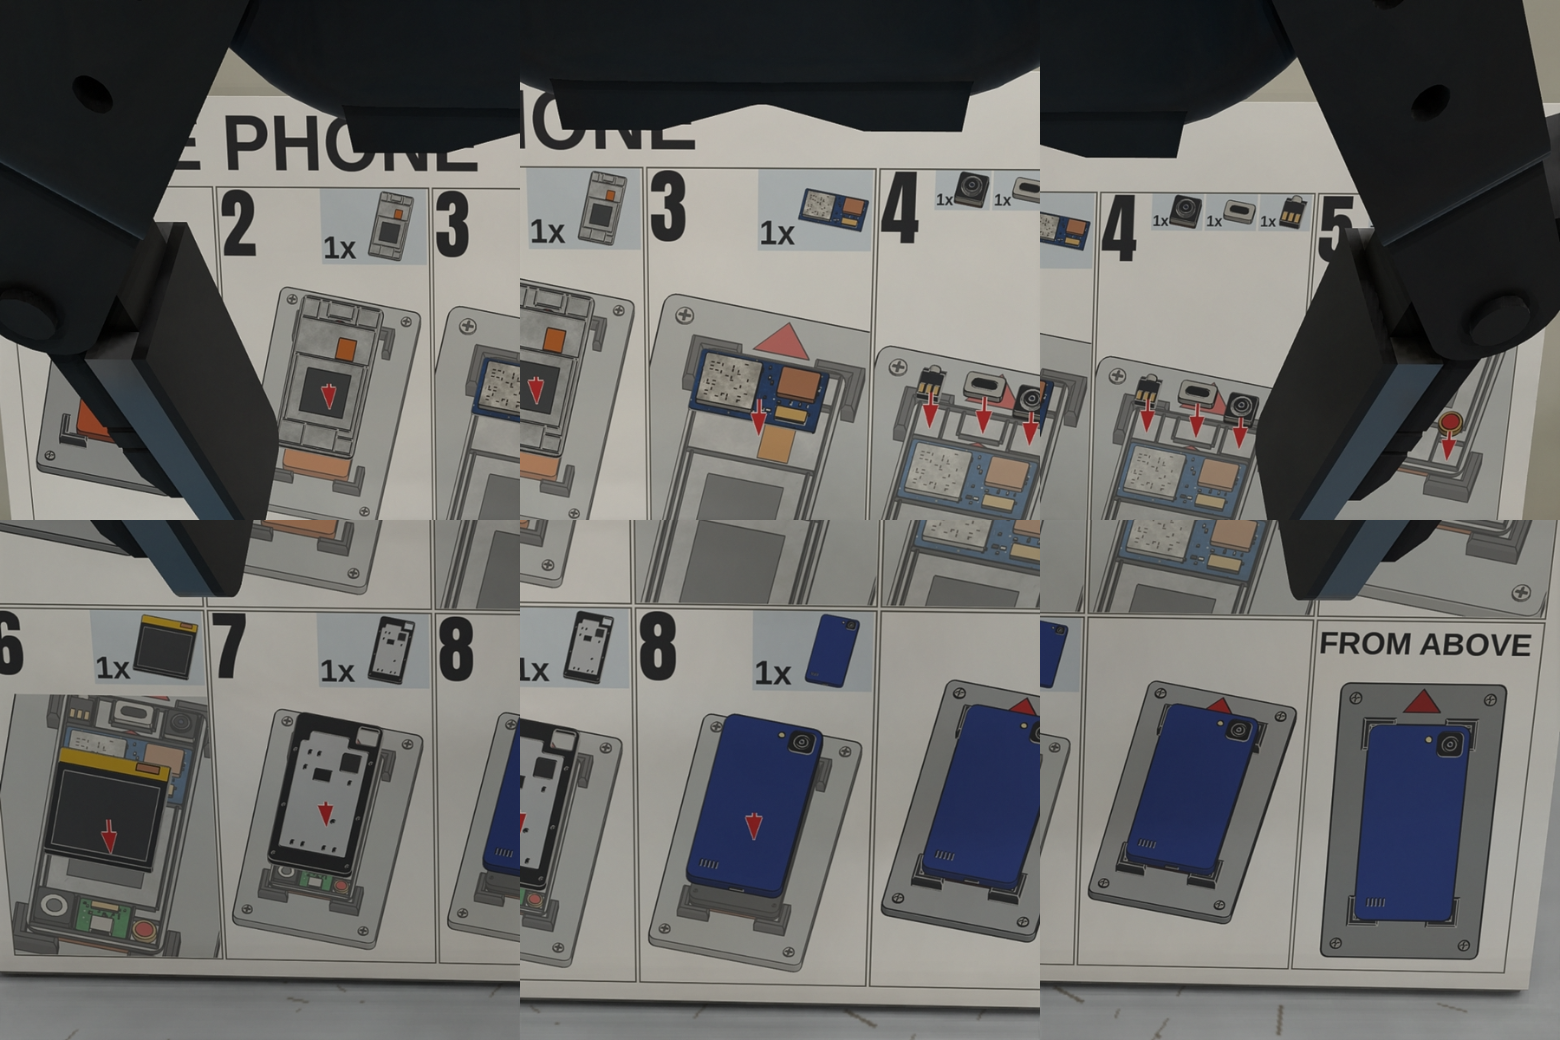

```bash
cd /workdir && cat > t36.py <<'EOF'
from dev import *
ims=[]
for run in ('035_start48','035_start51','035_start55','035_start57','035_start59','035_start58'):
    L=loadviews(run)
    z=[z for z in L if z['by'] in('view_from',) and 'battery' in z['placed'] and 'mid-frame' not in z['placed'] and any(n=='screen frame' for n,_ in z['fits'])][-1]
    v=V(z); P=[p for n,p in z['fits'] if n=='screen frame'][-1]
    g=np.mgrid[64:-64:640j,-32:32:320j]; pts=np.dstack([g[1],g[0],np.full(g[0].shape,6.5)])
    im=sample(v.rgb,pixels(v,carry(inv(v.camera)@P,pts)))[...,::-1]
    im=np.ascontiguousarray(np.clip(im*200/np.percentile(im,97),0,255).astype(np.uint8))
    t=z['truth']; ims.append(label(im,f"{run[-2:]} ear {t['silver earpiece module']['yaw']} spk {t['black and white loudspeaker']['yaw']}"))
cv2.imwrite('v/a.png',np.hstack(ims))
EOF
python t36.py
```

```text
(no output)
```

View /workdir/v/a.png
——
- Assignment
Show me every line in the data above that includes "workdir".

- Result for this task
cd /workdir && cat > t36.py <<'EOF'
View /workdir/v/a.png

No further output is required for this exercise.